Give It Up For Dead
Over the course of the last 4 days things have been turned upside down for me. I was forced to confront a beloved grandmother's mortality, and was in reality, too much of a coward to really talk to her when I went to see her. My decision to go was grudging because I felt that everyone was trying to dictate to me what my last memory of her should be. I was frightened and grieved by the figure in the hospital bed--so different from the woman I knew as a child--that I thought there must be some mistake. The entire molecular and spiritual structure of her face is compromised by years of strokes and seizures, her inability to talk is simply eerie, and her level of cognition is a mystery, so I just felt pounded by grief and shame over my negligence of her.

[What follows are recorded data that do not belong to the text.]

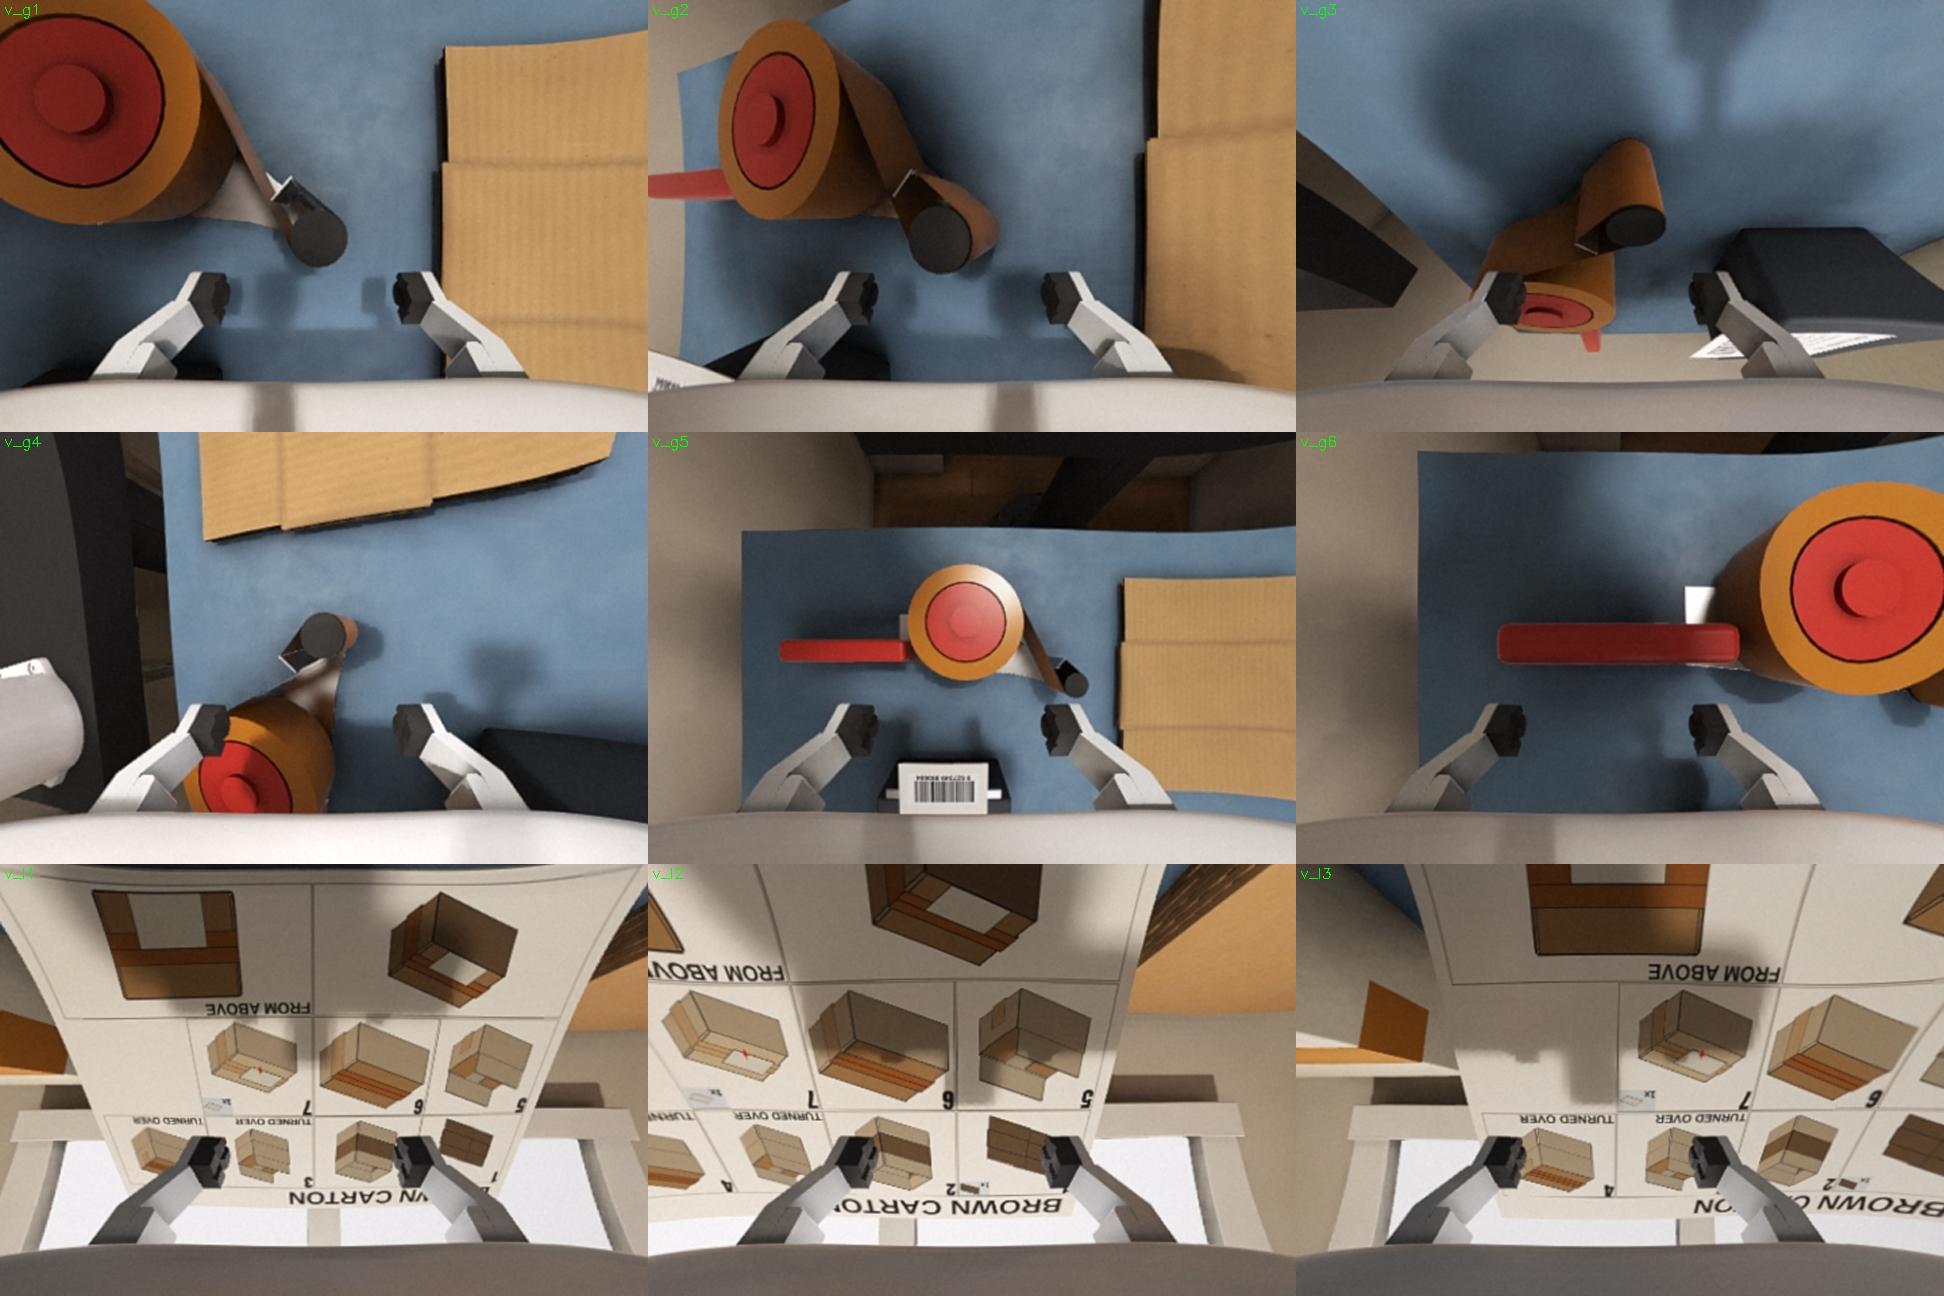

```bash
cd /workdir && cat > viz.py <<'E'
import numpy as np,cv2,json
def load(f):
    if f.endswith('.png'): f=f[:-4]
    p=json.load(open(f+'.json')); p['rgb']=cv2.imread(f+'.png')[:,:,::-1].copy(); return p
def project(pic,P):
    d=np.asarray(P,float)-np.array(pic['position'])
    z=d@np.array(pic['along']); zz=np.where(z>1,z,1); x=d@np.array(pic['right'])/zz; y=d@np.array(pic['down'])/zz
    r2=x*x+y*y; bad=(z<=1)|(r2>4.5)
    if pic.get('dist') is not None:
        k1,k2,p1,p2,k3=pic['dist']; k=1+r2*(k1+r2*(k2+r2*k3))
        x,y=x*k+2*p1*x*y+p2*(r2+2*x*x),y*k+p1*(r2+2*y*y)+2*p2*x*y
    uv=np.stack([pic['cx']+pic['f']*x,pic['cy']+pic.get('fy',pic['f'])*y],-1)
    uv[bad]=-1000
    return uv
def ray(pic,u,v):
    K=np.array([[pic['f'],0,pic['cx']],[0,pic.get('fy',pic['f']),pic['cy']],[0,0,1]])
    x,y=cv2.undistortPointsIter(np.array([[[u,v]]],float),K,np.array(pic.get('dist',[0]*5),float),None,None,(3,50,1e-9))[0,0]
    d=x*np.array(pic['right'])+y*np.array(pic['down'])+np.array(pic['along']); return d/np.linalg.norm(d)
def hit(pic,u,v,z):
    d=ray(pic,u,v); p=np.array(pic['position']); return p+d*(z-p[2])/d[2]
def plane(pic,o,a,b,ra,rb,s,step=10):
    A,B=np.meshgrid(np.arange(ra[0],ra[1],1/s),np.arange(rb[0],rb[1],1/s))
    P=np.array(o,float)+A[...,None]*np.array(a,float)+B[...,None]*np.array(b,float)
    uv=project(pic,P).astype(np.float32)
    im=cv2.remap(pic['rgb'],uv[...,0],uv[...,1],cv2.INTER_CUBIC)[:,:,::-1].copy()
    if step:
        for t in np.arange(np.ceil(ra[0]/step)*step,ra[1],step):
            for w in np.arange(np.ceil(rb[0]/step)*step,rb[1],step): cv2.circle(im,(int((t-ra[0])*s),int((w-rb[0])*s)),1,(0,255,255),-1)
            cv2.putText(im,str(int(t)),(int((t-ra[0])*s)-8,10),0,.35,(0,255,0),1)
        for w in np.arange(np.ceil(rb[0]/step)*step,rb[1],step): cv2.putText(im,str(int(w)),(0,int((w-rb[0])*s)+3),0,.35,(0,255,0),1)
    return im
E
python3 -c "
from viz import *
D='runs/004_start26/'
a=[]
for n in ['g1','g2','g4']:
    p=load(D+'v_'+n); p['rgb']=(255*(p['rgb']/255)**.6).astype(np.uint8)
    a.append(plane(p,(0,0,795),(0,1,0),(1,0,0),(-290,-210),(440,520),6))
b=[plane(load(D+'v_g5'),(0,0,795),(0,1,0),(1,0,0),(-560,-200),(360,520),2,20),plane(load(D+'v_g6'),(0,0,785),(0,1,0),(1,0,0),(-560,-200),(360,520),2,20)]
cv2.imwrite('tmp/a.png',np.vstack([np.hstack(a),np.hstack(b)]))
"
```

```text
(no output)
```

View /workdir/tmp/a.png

See, what I remember is a woman who was a dish! She had sass, style, arrogant elegance. Well into her sixties she still wore tight jeans, pumps, and well tailored blouses. I still remember associating the smell of her cigarettes with warmth and love. I think it is the reason why every man I've ever seriously cared for is a smoker, or was at one time a smoker. Vestiges of the scent of unlit Benson & Hedges still comfort me. She liked cocktails, she told it like it was. You just didn't want to cross her... but that is because she had been so badly hurt by my grandfather. She made cutting remarks an art form, but if she loved you, it consumed her.
I remember being about 8 years old and sitting in her lap at some party. We were seated on the floor, just rocking together in time to our own rhythm. I was proud she and I shared that connection. That even though I did not know my father, that I had her and that she had me.